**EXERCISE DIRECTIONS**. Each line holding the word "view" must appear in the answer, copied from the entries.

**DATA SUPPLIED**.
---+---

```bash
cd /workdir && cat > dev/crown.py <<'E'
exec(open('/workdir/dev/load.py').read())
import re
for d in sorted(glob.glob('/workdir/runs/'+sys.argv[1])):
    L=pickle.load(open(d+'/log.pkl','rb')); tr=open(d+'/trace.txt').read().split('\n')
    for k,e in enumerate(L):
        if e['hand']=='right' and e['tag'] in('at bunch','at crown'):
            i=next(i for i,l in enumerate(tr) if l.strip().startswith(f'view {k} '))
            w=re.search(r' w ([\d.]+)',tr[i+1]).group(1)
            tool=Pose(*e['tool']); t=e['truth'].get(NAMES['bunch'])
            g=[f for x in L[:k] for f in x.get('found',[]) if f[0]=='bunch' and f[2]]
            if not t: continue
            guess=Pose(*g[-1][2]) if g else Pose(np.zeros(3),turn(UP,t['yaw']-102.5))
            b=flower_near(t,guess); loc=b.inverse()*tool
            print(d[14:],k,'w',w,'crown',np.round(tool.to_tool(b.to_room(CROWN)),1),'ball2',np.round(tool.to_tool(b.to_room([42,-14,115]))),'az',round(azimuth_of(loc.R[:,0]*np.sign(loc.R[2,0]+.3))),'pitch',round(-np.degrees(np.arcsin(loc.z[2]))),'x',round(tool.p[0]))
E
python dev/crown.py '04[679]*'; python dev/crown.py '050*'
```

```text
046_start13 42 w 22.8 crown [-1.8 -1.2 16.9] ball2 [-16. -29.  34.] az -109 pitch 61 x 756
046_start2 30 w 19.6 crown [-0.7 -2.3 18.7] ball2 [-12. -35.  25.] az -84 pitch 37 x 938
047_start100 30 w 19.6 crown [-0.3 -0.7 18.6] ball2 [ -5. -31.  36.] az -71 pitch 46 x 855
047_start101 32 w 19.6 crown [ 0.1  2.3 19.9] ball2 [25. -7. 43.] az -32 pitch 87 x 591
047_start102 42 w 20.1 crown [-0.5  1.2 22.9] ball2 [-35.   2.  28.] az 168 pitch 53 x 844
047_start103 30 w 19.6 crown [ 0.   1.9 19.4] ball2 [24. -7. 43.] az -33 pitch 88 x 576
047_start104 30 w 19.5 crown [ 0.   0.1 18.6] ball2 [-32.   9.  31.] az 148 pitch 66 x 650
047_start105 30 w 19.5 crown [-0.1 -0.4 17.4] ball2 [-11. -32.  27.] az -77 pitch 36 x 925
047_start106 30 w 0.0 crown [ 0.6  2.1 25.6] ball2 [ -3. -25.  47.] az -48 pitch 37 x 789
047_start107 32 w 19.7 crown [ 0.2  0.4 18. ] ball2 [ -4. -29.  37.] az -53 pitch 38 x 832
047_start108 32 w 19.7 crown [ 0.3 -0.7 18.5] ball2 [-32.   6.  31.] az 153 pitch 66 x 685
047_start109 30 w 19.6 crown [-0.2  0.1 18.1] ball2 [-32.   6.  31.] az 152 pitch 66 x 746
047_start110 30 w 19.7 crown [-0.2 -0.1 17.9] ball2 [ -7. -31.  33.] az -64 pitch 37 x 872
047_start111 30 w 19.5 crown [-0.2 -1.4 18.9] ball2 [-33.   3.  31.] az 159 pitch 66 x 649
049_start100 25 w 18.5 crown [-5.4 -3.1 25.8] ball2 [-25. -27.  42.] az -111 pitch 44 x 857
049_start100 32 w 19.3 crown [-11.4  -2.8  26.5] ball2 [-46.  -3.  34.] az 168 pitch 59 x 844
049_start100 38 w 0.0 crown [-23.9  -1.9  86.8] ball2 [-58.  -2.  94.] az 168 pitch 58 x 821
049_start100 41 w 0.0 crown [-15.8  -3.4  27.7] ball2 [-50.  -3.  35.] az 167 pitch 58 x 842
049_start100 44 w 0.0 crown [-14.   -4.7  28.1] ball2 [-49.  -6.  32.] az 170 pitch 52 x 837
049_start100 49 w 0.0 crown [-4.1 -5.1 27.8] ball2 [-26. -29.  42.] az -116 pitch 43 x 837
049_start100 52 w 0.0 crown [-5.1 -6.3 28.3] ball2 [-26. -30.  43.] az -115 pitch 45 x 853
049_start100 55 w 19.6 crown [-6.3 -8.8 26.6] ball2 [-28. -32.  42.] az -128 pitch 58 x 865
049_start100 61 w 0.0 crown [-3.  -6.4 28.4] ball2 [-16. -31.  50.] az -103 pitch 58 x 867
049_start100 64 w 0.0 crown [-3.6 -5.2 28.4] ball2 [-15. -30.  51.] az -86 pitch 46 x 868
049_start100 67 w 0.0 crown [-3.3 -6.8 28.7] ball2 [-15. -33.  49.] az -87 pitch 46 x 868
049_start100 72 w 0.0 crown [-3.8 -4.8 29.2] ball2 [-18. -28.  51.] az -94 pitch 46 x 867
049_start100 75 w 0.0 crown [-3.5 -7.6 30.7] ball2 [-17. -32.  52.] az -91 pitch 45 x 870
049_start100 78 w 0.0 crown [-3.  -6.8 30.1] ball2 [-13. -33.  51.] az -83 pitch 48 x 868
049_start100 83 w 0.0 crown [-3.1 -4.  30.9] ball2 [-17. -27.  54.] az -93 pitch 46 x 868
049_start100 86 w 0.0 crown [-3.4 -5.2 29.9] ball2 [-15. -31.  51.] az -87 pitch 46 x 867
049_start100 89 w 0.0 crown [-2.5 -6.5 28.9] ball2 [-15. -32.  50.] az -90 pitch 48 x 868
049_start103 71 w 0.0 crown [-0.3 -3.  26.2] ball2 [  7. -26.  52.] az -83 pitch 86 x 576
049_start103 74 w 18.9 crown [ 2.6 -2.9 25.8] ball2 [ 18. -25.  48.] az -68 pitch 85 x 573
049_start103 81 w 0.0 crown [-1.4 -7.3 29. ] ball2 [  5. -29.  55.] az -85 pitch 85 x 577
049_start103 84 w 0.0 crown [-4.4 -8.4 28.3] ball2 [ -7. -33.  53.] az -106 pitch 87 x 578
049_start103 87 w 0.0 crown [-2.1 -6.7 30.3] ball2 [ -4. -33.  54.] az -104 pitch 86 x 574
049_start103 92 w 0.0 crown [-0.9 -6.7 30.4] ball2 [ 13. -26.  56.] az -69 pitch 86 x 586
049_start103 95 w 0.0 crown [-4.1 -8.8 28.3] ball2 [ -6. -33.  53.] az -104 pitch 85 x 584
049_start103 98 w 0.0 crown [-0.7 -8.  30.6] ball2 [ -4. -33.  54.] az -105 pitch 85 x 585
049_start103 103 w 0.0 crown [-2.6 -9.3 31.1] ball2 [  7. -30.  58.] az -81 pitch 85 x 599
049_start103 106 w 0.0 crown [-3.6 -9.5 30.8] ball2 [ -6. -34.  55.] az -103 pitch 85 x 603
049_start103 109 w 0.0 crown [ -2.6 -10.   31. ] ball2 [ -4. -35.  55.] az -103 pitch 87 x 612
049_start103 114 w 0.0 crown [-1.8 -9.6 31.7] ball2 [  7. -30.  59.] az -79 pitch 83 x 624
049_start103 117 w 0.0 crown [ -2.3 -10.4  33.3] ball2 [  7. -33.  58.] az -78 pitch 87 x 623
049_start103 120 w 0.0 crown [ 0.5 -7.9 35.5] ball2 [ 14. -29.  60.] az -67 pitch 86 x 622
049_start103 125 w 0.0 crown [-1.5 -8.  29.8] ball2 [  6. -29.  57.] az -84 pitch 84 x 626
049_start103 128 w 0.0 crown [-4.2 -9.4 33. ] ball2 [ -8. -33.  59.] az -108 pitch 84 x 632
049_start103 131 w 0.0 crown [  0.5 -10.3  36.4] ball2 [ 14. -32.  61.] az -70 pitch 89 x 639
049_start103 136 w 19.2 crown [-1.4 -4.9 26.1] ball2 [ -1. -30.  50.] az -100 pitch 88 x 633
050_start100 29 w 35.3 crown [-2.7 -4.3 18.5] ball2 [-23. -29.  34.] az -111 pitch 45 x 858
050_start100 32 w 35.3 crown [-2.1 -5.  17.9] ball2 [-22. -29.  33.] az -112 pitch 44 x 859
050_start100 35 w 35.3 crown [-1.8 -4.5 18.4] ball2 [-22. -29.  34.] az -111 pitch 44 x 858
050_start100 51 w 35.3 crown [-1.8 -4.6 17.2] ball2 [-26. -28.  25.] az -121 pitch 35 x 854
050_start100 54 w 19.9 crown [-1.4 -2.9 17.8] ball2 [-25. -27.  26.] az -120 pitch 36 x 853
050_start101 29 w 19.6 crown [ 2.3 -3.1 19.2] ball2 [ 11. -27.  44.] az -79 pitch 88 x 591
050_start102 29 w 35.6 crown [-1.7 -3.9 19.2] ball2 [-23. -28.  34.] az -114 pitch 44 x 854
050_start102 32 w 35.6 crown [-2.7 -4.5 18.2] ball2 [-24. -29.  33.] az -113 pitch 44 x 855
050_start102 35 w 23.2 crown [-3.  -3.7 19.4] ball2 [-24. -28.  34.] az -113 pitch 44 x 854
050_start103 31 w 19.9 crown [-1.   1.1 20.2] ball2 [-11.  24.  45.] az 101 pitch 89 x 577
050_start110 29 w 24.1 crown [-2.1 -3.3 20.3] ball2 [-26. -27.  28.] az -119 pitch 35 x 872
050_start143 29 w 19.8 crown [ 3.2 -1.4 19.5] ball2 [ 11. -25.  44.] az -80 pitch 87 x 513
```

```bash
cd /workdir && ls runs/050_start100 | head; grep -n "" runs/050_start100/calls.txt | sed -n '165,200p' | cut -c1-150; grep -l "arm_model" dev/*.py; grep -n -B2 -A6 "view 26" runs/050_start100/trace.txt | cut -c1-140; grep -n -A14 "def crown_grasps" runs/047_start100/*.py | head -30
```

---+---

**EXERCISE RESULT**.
            i=next(i for i,l in enumerate(tr) if l.strip().startswith(f'view {k} '))
cd /workdir && ls runs/050_start100 | head; grep -n "" runs/050_start100/calls.txt | sed -n '165,200p' | cut -c1-150; grep -l "arm_model" dev/*.py; grep -n -B2 -A6 "view 26" runs/050_start100/trace.txt | cut -c1-140; grep -n -A14 "def crown_grasps" runs/047_start100/*.py | head -30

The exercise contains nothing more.